On the part of the immune system: anaphylaxis, anaphylactic shock, skin hypersensitivity reactions, including itching, rash on the skin and mucous membranes (usually erythematous, urticaria), angioedema, erythema multiforme (including Stevens-Johnson syndrome), toxic epidermal necrolysis (Lyell's syndrome).

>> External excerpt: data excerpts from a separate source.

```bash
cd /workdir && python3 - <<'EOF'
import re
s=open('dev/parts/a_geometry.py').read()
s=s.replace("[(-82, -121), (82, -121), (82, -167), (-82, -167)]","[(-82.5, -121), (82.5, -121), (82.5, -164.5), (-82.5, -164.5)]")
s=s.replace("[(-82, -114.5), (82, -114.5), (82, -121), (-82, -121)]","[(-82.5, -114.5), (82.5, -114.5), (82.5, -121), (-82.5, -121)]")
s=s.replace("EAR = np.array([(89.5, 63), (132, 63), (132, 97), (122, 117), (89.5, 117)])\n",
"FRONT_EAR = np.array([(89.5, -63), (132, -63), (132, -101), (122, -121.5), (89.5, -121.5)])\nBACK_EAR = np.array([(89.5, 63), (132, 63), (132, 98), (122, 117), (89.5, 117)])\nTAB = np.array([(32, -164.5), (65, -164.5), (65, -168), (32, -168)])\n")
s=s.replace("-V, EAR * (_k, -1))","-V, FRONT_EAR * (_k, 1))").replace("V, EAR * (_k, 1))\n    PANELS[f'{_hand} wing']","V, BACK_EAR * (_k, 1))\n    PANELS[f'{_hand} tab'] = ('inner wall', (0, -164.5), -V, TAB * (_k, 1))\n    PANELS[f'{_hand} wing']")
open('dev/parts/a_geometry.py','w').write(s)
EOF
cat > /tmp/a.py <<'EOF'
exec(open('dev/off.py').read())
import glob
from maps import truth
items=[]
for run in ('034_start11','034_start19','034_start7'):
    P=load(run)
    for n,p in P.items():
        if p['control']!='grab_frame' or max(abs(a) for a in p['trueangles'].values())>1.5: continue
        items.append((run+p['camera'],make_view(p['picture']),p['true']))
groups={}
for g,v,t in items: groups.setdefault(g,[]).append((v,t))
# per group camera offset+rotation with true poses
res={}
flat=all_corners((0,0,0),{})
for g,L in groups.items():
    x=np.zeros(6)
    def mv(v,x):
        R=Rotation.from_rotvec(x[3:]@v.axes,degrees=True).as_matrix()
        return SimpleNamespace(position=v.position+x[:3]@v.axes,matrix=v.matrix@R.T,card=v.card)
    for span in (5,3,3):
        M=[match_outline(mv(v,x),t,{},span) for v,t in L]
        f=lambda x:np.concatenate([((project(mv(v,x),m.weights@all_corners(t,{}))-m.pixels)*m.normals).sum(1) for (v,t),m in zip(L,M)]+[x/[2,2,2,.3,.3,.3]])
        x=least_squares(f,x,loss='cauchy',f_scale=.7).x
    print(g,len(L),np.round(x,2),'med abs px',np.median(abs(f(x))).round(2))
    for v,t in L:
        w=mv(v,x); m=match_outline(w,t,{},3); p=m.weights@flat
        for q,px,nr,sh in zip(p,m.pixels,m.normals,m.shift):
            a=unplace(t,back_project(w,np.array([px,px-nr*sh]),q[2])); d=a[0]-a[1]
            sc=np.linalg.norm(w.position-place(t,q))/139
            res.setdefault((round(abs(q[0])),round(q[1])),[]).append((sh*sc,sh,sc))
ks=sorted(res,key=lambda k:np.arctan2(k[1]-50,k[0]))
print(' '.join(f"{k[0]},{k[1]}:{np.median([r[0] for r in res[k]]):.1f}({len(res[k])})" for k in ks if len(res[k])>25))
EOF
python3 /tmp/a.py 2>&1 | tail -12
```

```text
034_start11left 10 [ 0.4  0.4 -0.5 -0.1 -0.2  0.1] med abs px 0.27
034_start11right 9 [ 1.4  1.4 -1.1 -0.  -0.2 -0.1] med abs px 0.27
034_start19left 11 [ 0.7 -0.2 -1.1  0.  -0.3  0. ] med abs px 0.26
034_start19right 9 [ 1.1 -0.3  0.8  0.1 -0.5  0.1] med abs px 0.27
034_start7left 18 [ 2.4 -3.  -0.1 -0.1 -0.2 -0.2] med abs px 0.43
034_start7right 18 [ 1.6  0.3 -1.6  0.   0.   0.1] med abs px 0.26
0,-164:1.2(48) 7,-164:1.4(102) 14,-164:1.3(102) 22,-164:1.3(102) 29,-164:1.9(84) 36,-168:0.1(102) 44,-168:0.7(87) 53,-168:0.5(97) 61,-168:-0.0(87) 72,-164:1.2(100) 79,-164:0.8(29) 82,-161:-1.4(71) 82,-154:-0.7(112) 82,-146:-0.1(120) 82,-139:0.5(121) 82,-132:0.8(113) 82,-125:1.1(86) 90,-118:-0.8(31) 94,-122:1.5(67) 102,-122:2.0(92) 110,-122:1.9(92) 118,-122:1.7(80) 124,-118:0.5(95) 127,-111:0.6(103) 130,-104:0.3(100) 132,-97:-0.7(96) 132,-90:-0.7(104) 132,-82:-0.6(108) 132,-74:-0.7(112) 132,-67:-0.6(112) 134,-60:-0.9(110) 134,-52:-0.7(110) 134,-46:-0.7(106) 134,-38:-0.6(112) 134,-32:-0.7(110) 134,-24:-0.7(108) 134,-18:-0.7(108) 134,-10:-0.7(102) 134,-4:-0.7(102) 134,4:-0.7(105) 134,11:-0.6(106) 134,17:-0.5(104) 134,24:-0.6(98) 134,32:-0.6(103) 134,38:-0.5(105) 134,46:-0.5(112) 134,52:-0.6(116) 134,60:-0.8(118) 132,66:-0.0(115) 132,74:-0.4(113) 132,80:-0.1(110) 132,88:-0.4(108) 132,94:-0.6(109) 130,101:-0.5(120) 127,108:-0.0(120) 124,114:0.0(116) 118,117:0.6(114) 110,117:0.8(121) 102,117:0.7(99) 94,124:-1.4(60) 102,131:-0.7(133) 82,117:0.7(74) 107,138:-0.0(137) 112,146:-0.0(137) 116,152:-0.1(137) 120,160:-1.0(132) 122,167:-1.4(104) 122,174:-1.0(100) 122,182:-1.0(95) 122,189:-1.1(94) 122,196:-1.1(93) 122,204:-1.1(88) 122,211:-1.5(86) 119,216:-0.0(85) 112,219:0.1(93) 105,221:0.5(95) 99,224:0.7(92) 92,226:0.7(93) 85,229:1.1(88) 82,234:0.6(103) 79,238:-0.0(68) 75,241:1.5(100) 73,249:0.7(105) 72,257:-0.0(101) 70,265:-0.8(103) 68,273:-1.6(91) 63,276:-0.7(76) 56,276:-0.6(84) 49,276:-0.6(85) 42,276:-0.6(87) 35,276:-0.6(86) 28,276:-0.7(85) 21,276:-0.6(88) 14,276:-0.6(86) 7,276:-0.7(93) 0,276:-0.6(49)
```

Respiratory system: bronchospasm in patients sensitive to acetylsalicylic acid and other NSAIDs.
On the part of the digestive system: dry mouth, nausea, heartburn, vomiting, constipation, epigastric pain, diarrhea, impaired liver function, increased activity of liver enzymes, usually without the development of jaundice, hepatonecrosis (dose-dependent effect).
From the endocrine system: hypoglycemia up to hypoglycemic coma.
From the nervous system: rarely - headache, dizziness, sleep disturbances, insomnia, drowsiness, confusion, hallucinations, nervousness, tremor; in some cases - coma, convulsions, dyskinesia, behavioral changes, increased excitability; impaired balance and memory, inattention, especially in elderly patients.
Cardiovascular system: in rare cases - tachycardia, myocardial dystrophy (dose-dependent effect with prolonged use), orthostatic hypotension.
Metabolic disorders: zinc and copper metabolism disorders.
On the part of the urinary system: urinary retention and difficulty urinating, aseptic pyuria, renal colic.
Skin: eczema.
From the organs of vision: dry eyes, mydriasis, accommodation disorders.
With prolonged use in large doses: damage to the glomerular apparatus of the kidneys, crystalluria, formation of urate, cystine and/or oxalate stones in the kidneys and urinary tract; damage to the insular apparatus of the pancreas (hyperglycemia, glucosuria) and impaired glycogen synthesis up to the development of diabetes mellitus.
Adverse reactions to ascorbic acid: when used in doses exceeding 1 g per day - irritation of the mucous membrane of the digestive tract, renal failure, arterial hypertension.
Expiration date
3 years.
Storage conditions
Store at a temperature of 15–25 °C in a dry place, out of the reach of children.
Packaging
8 sachets in a cardboard box.
Vacation category
Without a prescription.
Producer
UPSA SAS, France.
Address
979, avenue des Pyrenees, 47520 Le Passage, France/979, avenue des Pyrenees, 47520 Le Passage, France;
or
304, avenue du Docteur Jean Bru, 47000 Agen, France/304, avenue du Docteur Jean Bru, 47000 Agen, France.